There is an upside and a downside to everything. We can now summon collective attention to track the spread of diseases. But we are also more susceptible to fads, hypes and hysterias. Will our ability to focus collective attention improve our lives or will we become victims of collective neurosis?

We are moving into the attention economy. Information is no longer a scarce commodity. But attention is. Some business strategists think ‘attention transactions’ can replace financial transactions as the focus of our economy. In this sense, the effects on society of collective attention is the macroeconomics of the attention economy. Collective attention is key for exercising collective intelligence. Journalism — the professional generator and broker of collective attention — is a key factor.

This brings us back to Mumbai. How collectively intelligent was it to spend thousands of human lifetimes of attention following the slaughter of hundreds? The jury is out on that one — it depends on the outcome of our attention. Did the collective attention benefit the terrorists? Yes, at least in the short term. Perhaps even in the long term. Did it help solve the situation in Mumbai? Unclear. Could the collective attention have been aimed in other ways at the time of the attacks, which would have had a better outcome for people and society? Yes, probably.

The more wired the world gets, the more terrorism can thrive. When our collective attention grows, the risk of collective fear and obsession follows. It is a threat to our collective mental health, one that will only increase unless we introduce some smart self-regulating mechanisms.
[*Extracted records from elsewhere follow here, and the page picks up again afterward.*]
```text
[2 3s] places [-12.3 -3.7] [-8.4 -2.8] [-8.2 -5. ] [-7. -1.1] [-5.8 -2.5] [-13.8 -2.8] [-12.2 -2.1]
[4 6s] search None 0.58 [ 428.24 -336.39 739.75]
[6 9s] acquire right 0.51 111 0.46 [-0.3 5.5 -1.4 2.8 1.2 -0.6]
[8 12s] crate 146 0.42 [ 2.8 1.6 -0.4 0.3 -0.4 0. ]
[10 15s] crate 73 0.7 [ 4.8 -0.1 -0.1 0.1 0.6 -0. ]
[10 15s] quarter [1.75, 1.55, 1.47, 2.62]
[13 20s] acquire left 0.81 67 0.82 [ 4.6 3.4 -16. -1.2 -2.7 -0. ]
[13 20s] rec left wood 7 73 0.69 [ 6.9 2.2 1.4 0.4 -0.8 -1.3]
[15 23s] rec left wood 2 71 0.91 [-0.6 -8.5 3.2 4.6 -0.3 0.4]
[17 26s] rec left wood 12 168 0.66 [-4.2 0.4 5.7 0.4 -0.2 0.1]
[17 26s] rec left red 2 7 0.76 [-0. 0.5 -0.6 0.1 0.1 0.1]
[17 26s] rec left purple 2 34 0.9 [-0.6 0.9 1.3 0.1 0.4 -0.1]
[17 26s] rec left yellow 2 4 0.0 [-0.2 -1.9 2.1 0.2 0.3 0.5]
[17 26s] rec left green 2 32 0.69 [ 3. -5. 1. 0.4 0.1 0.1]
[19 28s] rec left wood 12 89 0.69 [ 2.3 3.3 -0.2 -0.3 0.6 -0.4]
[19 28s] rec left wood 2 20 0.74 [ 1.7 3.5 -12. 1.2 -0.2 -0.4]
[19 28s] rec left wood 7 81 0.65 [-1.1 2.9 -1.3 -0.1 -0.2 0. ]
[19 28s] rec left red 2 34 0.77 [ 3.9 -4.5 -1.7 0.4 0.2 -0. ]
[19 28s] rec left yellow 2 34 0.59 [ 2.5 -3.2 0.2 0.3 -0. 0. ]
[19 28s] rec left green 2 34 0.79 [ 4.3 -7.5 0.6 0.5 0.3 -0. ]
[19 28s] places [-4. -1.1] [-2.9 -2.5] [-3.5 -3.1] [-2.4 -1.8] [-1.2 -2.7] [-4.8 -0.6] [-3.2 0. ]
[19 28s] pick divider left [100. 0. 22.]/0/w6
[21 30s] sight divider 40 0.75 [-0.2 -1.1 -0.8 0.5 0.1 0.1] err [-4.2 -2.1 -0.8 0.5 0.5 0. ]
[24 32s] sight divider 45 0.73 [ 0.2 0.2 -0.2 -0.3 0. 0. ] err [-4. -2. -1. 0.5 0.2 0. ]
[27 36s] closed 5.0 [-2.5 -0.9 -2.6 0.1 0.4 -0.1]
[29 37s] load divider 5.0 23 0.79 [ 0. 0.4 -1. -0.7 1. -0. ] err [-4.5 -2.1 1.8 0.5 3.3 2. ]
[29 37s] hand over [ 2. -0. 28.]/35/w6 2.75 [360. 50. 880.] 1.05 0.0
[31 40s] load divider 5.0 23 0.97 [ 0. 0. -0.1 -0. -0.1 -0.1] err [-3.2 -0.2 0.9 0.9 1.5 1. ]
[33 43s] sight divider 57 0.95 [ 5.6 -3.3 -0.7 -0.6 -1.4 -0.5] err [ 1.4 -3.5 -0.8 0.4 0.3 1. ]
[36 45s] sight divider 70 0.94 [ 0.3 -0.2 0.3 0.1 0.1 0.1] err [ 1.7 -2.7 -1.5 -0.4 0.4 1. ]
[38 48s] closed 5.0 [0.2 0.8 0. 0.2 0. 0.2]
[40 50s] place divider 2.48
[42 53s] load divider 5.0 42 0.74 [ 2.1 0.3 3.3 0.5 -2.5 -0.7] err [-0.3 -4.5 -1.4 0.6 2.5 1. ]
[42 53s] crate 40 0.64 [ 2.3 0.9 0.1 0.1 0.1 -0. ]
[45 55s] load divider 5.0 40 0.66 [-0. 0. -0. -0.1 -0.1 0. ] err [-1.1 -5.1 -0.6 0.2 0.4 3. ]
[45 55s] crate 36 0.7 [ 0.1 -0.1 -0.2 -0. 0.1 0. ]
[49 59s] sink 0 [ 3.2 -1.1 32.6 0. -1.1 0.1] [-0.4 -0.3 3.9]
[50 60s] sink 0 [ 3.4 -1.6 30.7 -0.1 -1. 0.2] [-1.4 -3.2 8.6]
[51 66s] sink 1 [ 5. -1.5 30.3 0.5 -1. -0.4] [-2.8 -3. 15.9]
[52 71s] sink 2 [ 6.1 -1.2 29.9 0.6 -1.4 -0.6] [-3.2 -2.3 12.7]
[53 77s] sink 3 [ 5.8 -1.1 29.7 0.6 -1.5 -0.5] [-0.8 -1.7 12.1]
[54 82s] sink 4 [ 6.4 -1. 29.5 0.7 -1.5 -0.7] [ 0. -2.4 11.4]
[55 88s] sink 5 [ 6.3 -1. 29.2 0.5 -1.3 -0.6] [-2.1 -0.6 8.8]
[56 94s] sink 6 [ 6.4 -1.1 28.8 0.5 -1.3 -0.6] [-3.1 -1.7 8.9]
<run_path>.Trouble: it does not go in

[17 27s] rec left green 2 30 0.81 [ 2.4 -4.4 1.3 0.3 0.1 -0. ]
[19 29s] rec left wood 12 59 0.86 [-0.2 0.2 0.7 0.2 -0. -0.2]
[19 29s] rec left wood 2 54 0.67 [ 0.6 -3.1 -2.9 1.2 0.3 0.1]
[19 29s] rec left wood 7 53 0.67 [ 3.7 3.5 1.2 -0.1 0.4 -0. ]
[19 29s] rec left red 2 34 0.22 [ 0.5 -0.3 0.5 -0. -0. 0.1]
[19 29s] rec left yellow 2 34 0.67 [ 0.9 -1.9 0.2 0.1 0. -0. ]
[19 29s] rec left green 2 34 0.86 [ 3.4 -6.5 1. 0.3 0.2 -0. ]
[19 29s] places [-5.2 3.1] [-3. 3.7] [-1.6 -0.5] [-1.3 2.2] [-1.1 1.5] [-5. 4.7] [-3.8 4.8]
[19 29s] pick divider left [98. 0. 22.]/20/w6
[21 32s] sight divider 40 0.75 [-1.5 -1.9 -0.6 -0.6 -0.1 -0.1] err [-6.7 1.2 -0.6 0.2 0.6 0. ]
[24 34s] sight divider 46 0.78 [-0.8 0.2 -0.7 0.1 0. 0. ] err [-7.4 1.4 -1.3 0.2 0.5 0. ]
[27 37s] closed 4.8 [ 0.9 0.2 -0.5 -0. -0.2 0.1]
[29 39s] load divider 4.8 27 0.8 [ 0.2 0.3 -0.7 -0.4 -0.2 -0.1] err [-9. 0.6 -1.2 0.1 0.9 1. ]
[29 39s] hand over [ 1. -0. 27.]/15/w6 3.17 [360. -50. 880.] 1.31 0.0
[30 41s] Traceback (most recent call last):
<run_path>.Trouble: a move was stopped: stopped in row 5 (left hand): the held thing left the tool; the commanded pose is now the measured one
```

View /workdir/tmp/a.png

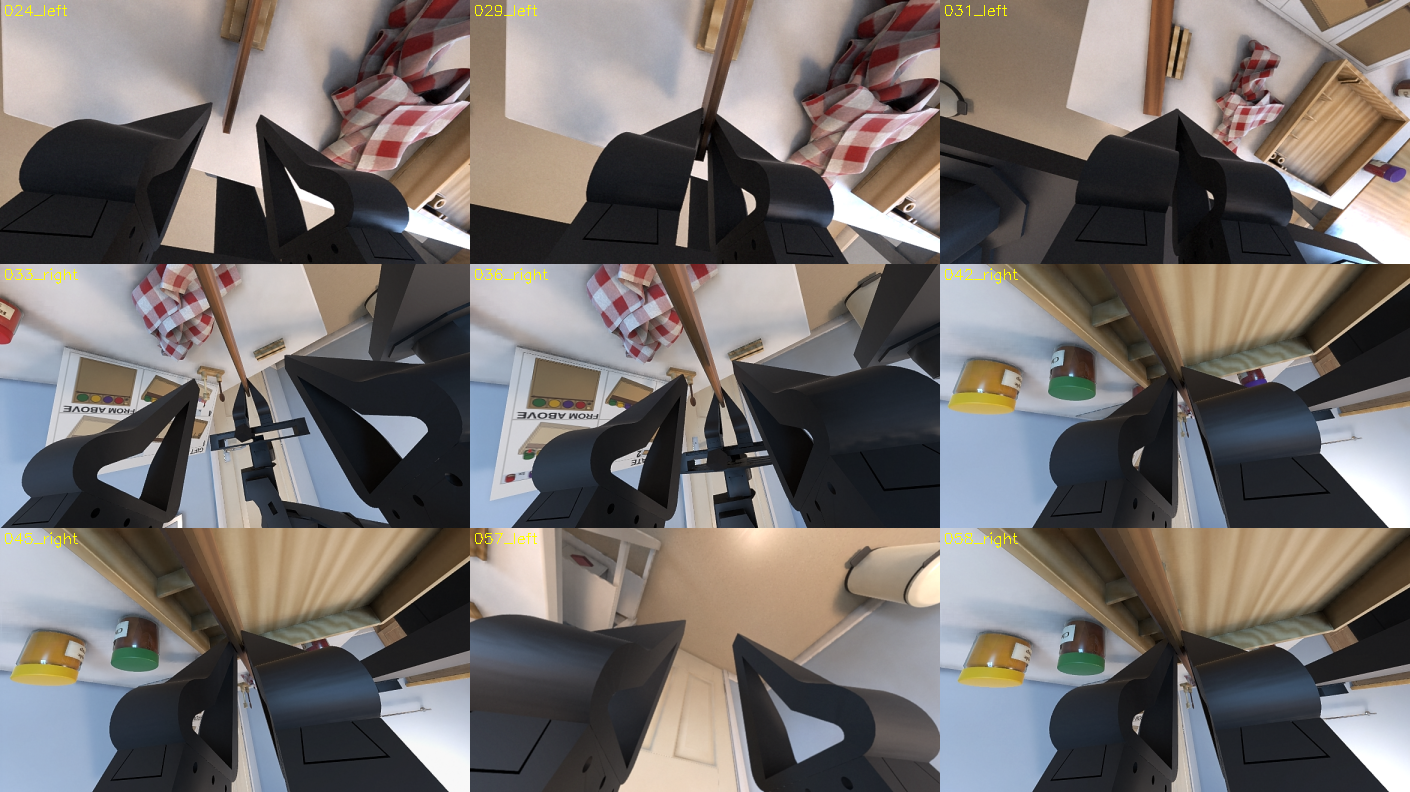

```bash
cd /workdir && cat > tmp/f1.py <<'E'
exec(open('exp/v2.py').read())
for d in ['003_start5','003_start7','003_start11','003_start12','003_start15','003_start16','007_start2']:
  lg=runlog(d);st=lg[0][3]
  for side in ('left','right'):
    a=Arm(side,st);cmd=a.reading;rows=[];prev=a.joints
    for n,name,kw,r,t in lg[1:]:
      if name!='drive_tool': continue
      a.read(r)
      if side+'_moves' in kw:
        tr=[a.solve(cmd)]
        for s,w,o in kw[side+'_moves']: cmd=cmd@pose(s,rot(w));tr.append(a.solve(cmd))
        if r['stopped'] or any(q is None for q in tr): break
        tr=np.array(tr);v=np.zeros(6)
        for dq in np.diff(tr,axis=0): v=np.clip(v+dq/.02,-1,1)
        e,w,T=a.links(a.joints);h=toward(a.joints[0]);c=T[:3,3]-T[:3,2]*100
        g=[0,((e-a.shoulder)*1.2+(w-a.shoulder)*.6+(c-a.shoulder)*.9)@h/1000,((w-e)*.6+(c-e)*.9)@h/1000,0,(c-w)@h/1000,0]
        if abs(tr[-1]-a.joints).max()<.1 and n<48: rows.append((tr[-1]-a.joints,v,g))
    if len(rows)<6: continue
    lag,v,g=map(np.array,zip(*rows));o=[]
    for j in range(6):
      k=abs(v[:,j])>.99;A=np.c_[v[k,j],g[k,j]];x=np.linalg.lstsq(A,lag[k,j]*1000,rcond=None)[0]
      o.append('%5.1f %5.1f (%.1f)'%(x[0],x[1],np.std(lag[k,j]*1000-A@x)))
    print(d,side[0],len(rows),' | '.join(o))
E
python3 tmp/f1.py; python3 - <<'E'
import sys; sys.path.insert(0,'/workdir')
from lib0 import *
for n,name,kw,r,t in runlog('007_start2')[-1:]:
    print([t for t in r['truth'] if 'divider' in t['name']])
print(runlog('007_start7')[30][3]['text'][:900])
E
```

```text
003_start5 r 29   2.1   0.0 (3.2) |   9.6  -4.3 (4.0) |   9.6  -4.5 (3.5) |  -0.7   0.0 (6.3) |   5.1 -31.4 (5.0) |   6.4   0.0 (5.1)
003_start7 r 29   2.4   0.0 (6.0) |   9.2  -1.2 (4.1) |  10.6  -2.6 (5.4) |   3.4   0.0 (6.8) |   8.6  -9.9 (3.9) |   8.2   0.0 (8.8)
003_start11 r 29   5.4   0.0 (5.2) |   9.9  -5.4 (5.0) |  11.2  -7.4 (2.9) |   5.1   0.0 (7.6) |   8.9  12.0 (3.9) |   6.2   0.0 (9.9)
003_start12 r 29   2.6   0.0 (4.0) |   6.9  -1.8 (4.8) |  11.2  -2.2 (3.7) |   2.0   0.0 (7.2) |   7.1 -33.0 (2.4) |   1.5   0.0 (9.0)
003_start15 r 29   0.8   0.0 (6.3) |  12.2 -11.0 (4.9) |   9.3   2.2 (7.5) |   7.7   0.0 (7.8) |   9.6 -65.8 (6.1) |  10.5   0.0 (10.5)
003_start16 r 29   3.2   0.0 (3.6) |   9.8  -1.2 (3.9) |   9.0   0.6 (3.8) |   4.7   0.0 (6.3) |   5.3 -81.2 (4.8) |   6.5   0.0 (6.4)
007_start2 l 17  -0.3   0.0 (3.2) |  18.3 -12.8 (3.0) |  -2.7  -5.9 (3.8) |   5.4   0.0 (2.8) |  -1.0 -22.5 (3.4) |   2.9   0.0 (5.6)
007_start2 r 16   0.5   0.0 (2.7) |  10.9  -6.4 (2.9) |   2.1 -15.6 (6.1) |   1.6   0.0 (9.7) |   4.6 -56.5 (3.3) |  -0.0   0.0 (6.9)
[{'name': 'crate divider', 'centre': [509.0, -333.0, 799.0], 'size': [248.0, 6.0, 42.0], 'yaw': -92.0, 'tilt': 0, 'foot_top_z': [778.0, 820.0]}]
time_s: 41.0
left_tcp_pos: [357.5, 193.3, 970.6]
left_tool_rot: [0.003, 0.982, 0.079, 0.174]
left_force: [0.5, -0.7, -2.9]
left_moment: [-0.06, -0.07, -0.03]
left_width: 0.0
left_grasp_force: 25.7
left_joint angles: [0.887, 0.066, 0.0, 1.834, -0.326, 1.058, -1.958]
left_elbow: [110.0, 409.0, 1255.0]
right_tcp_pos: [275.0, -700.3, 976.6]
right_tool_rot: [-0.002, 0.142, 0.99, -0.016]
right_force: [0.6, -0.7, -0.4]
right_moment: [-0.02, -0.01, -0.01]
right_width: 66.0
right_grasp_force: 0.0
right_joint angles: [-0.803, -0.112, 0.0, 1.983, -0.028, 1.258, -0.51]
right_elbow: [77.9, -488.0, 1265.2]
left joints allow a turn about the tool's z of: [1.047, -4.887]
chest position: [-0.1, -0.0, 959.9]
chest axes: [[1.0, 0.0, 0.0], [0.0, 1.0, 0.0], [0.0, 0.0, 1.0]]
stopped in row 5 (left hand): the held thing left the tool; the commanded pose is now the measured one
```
These could direct our collective attention to the places where collective attention would benefit society instead of harm.

The dynamics between terrorism and journalism is a market failure of the attention economy.

No, I am not supporting government control over the news. Planned economy has proven to not be a solution for market failures. The problem needs to be solved by a smart feedback system. Solutions may lie in new business models for journalism that provide incentives to journalism to generate constructive and proportional attention around issues, empowering people and bringing value to society. Just selling raw eyeballs or Internet traffic by the pound to advertisers is a recipe for market failure in the attention economy. So perhaps it is not all bad that the traditional raw eyeball business models are being re-examined. It is a good time for researchers to look at how different journalism business models generate different sorts of collective attention, and how that drives our collective intelligence. Really good business models for journalism bring prosperity to the journalism industry, its audience, and the society it works in.

For sound new business models to arise, journalism needs to come to grips with its inevitable role as an actor. Instead of discussing why journalists should not get involved with sources or become parts of the stories they tell, perhaps the solution is for journalists to discuss why they should get involved. Journalists must find a way to do so without loosing the essence of journalism.

Ulrik Haagerup is the leader of the Danish National Public News Service, DR News. He is tired of seeing ‘bad news makes good news and good news makes bad news’. Haagerup is promoting the concept of “constructive journalism”, which focuses on enabling people to improve their lives and societies. Journalism can still be critical, independent and kick butt.

The key issue Haagerup pushes is that it is not enough to show the problem and the awfulness of horrible situations. That only feeds collective obsession, neurosis and, ultimately, depression. Journalism must cover problems from the perspective of how they can be solved. Then our collective attention can be very constructive. Constructive journalism will look for all kinds of possible solutions, comparing and scrutinizing them, finding relevant examples and involving the stakeholders in the process of finding solutions.

I will be working with Haagerup this summer, we will be presenting together with Willi Rütten of the European Journalism Centre a workshop on ‘constructive innovation journalism’ at the Deutsche Welle Global Media Summit, 3–5 June 2009.